Early on, some Head Start teachers in Mississippi and Alabama told federal program managers that their students wouldn’t be able to learn until the children’s profound, untreated health care needs were met. Government leaders suggested teachers use some of the OEO grant funds to purchase health care from local physicians only to find that many white doctors refused to treat the black children at any price. Federal program leaders as well as activists knew a system of care had to be developed to specifically address the needs of the poor and disenfranchised.
 
Physician activist Dr. Jack Geiger had spent time in South Africa in the late 1950s and witnessed how that country delivered primary health care services through community-based clinical settings in rural and urban locations. In 1965, Geiger and his colleague, Dr. Count Gibson, with the support of the OEO, founded The Columbia Point Health Center in Boston to serve residents from the nearby housing projects. This was America’s first CHC, and it’s still in existence today.
 

Marin Community Clinics

Linda Tavaszi, Ph.D, is so passionate about the work that gets done at Marin Community Clinics (MCC) that she was lured out of retirement to join the organization as CEO in 2011. Tavaszi, a former New York City social worker who spent her career in the health care industry working with hospitals, including Marin General, Kentfield Rehabilitation & Specialty Hospital and UCSF Medical Center, says she’s always been as an advocate for CHCs. With MCC’s four full-service clinics, two administrative office sites and two teen centers offering clinic services, there’s no doubt her wide berth of experience is fully utilized.
 
Forty years ago, MCC was started in two church basements in Marin County. Years later, Marin General Hospital wanted to ensure patients were being seen at an appropriate level of care (rather than taxing the emergency room system), so a clinic was established in a previously unused structure on hospital grounds in 1990. It was also in the early 1990s that MCC became a Federally Qualified Health Care Center (FQHC). The new classification meant additional regulations, but it also brought much-needed funding to the center as it continued to grow to meet the increasing demands of the county. Today, one clinic is located in Novato, another in Greenbrae, and two are in San Rafael.
 
In 2009, MCC was able to start providing much needed dental care at its clinics in Novato and San Rafael. “It’s been shocking to discover how much unmet dental work exists in such an affluent community,” says Tavaszi. The funds to provide the two dental clinics, including treatment of adult patients who are uncovered by any insurance or aid program, were fueled by the philanthropic community that raised almost $12 million, largely from individuals, with additional support coming from Sutter (through the Marin Community Foundation) and the county of Marin.
 
In 2008, MCC saw about 14,000 people. Today, it’s serving 32,000 unduplicated patients annually. A client’s income must be less than 200 percent of the Federal poverty level guidelines to qualify for MCC’s sliding scale fees.

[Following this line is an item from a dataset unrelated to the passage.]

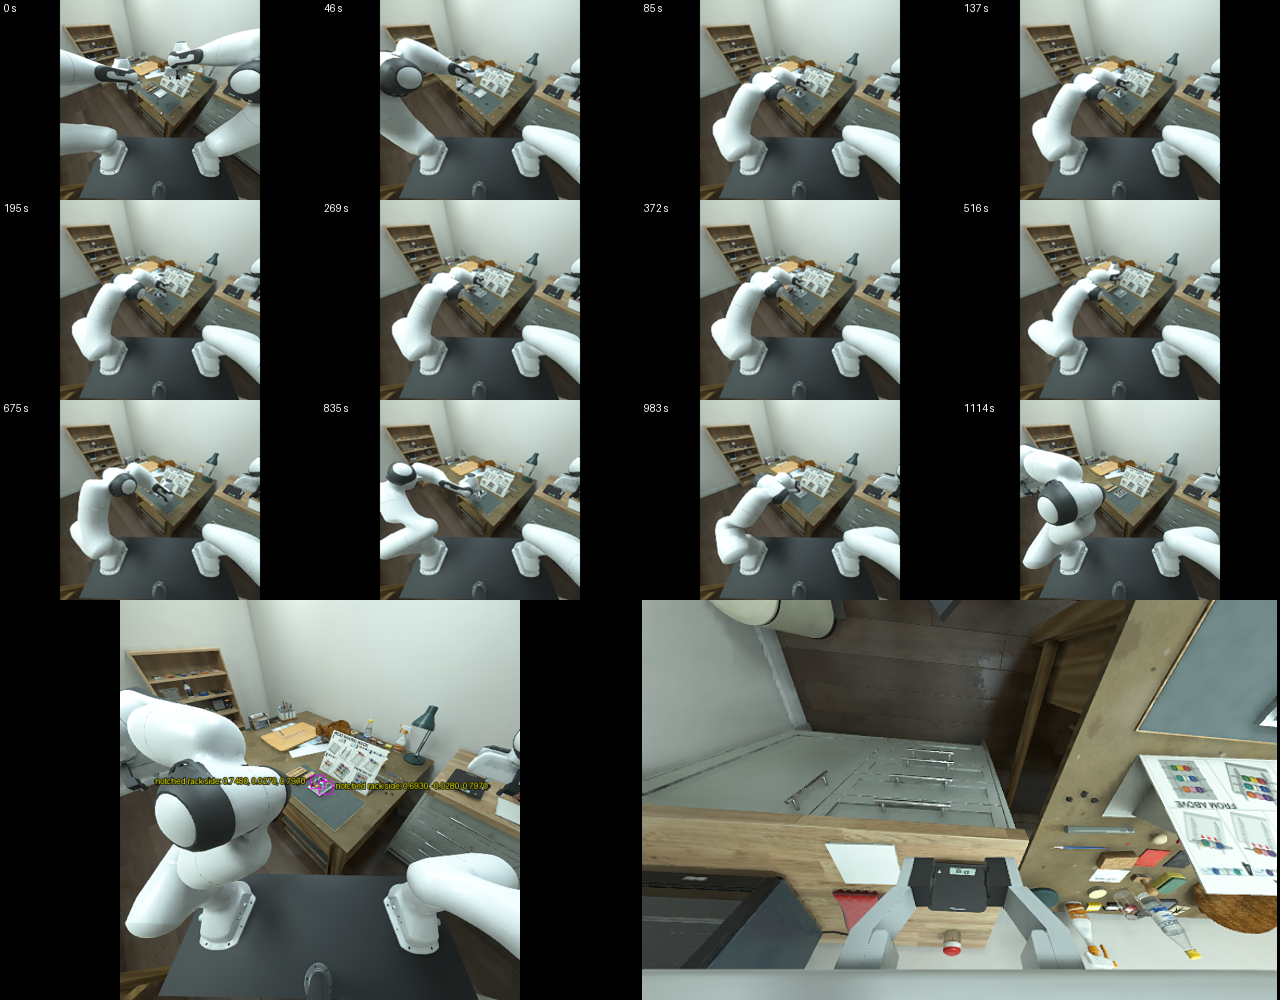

If they earn more, they can still use the services, but they’d have to pay the full fee. In 2012, a family of four earning $47,100 annually would fall right at 200 percent of the poverty level. Which disputes the fact that there’s nothing but money in Marin. The majority of medically insured people have insurance as a result of being employed, and when the downturn in the economy happened, it significantly impacted the amount of people who needed MCC services, bringing many new people to the clinics. Even after becoming employed again, many patients who still qualify financially for CHC services have continued to choose MCC as their medical home. “There’s a federally mandated focus on providing a medical home for our patients as well as effective preventive care and quality outcomes,” says Tavaszi, who feels the emphasis is in the right place when it comes to serving patients.
 
One thing CHCs offer are a wider range of office hours than traditional providers. This helps them meet the needs of the working poor who often find it difficult to get off to go the doctor or dentist. MCC’s dental clinic is open seven days per week, from early morning to late evening. On Sundays, it only treats patients who don’t need nitrous oxide (many pregnant women are seen on Sundays, since it’s dangerous for them to be exposed to the fumes on regular dental clinic days).
 
CHCs also work closely with their communities including local businesses. MCC is a member of the San Rafael Chamber of Commerce and regularly invites businesses to participate in MCC outreach programs. “Reach Out and Read” is a program where every child who comes to one of the clinics goes home with a book. It’s only possible with financial and volunteer support that’s received from various local businesses. MCC reciprocates by shopping locally for maintenance supplies, using local contractors for building repair and having special events catered by area restaurants and food vendors.
 
MCC has been creative when it comes to finding a way to meet the needs of its patients. “We offer optometry and an in-house pharmacy, and we’ve found ways to get things done that aren’t all about spending money,” says Tavaszi whose organization welcomes residents from the School of Optometry at UC Berkeley to provide patients with eye care. It’s a joint venture between UC Berkeley, County of Marin Department of Health and Human Services and MCC.
 
Tavaszi says that every morning, she stops at a local gas station and always talks to the same woman who works at the counter. On a recent day, Tavaszi had on her name tag and the woman told her what a great job the clinic does taking care of her and her 3-year-old daughter. The woman told Tavaszi she works at the gas station during the day at McDonald’s at night. The CEO was touched by the woman’s story and often thinks about her plight. “Marin has a huge service population and, just to live in the area, many people work two or more jobs and still can’t afford health insurance on top of rent, food and basic living expenses. It’s a privilege to be able to help people like that.”
 

Clinic Ole

Tanir Ami has been working in community health centers and the medical field for more than 20 years. When she first graduated college, she worked as a medical assistant and just kept moving forward, earning an MBA from UC Berkeley and a health services management certificate. She’s a good match for Clinic Ole, an organization that started 41 years ago in a Rutherford storefront and has since expanded to eight locations, including St. Helena, Calistoga and several in the city of Napa, serving more than 25,000 people each year.
 
Ami finds working for a CHC in this day and age exciting but also challenging, since plenty of substantive changes will be taking place in the near future. There’s probably no other provider group that will be as impacted by the provisions of the federal Affordable Care Act (ACA, aka Obamacare) as the Federally Qualified Health Centers (FQHCs), which include all CHCs. The new law looks to reform the insurance market and provides expanded coverage to millions of Americans, many of whom are uninsured today and being served by CHCs. The ACA has a number of new ideas to improve affordability, health status and patient experience. These initiatives include quality incentive programs, payment reform and the promotion of medical homes as well as the earlier federal efforts to facilitate market reform, such as incentives to develop interoperable electronic health records.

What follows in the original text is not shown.